His smile faded as he watched her. “I’m giving you this truth as a sign of goodwill, dove. No one on earth, save a few key fae, knows. Should the supernatural world gain this knowledge, this hell I’m in now would be what you Yanks call a cakewalk.”
Her nose wrinkled. “Demons are said to be tricksters. How do I know if anything you say is true?”
He snorted. “First, I don’t know where you’ve picked up this hate and distrust of demons, but you’ve been misinformed. They aren’t all bad. Will Thorne, the man who helped set you free, was a demon.”
She had the good grace to flush at that, though her chin remained set.
“Second,” he added. “Had I these great powers anymore, were I a demon capable of taking on another’s form through blood, do you honestly believe that I’d be here?”
Eliza’s stubborn frown grew, as if she didn’t believe him. “That is my point exactly. So then, how —”
“Enough questions. I’ll no’ answer another. Just go before you’re caught.”
They glared at each other for a long moment.
“I’ll go,” she said finally.
“Saints preserve us, she does know how to obey.”
“But I’m returning,” she said, ignoring his quip and giving him a hard stare. “I want answers.”
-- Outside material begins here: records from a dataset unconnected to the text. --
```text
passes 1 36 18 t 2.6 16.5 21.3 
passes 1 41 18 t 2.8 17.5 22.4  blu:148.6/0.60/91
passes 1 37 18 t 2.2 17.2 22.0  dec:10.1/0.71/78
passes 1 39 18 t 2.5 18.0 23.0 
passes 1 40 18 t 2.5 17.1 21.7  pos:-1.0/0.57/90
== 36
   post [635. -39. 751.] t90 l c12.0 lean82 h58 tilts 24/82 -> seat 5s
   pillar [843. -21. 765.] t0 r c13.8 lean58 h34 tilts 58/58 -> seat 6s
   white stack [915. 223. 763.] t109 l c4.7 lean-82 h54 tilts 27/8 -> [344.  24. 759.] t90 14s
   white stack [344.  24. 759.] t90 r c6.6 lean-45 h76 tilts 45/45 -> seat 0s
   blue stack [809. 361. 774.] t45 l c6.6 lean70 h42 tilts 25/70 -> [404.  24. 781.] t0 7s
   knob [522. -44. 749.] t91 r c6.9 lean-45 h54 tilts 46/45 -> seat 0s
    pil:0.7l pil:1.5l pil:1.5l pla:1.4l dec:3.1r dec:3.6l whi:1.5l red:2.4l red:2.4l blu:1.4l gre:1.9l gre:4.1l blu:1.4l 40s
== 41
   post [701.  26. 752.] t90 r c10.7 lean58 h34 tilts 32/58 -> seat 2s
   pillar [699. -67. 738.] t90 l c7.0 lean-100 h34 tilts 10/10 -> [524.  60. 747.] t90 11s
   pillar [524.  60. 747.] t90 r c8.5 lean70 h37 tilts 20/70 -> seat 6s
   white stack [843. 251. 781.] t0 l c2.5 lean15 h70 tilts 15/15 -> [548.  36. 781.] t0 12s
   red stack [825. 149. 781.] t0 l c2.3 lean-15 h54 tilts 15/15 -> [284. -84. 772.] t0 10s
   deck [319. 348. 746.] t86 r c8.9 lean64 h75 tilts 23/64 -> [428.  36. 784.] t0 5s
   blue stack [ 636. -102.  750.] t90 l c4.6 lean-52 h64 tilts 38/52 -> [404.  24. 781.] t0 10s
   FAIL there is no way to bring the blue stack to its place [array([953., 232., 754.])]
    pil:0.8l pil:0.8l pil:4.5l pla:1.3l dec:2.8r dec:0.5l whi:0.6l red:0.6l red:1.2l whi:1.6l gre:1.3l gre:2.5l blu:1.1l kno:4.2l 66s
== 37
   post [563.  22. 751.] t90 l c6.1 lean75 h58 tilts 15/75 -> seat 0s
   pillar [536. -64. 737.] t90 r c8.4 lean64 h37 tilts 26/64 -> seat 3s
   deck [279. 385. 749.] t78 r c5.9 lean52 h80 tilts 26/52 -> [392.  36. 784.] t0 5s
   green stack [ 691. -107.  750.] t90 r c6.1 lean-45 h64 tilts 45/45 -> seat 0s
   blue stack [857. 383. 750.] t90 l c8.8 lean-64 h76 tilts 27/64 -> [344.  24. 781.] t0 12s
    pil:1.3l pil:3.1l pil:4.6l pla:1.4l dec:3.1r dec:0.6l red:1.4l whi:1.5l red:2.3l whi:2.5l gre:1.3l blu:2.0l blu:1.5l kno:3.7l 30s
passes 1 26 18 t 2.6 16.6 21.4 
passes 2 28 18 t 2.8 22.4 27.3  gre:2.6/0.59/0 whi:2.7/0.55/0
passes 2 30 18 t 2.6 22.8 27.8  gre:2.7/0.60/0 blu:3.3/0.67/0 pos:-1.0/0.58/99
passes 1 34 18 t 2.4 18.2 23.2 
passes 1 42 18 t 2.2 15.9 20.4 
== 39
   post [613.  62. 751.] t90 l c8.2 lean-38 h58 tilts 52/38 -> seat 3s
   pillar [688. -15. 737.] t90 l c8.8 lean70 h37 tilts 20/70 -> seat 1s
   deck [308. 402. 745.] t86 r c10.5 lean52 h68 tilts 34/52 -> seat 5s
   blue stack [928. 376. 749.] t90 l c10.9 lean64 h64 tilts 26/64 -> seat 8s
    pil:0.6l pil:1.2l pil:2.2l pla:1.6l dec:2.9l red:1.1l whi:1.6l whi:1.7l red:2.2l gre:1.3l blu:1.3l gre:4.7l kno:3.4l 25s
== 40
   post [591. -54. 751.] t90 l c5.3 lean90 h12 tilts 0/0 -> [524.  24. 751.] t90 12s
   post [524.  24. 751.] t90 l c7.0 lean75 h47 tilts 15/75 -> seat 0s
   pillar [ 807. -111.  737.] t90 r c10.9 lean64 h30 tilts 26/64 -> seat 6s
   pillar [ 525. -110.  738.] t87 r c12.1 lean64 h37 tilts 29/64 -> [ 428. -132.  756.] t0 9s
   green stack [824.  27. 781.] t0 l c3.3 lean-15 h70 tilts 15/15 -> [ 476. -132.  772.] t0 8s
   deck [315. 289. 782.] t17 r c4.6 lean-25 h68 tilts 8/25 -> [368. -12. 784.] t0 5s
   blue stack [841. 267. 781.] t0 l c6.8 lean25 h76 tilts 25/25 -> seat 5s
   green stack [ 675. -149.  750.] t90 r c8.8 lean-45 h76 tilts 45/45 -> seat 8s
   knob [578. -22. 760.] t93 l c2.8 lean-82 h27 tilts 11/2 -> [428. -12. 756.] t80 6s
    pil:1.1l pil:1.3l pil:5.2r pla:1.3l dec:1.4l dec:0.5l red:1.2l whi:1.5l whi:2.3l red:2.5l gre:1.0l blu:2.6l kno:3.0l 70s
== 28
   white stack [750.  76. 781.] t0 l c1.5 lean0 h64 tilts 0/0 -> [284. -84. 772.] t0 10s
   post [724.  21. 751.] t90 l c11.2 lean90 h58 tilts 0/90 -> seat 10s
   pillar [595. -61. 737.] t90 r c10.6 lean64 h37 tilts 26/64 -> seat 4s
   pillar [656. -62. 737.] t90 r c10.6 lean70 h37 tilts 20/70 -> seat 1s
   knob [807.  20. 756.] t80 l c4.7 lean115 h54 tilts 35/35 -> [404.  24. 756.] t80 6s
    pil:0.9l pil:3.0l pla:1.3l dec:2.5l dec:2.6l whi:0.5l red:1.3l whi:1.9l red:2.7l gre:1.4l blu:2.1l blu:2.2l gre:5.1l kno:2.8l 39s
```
Adam gritted his teeth against the urge to shake some sense into her. “You want answers? Open your eyes and
see
, lass. Pay attention not only to what Mab says but what lies beneath her pretty words. Look for the signs. Promises she’ll talk you into, pacts she’ll suggest you enter, yet somehow make it seem as though it was your idea all along. Knowing the bitch as I do, Mab will have already found ways to use you for her own ends.”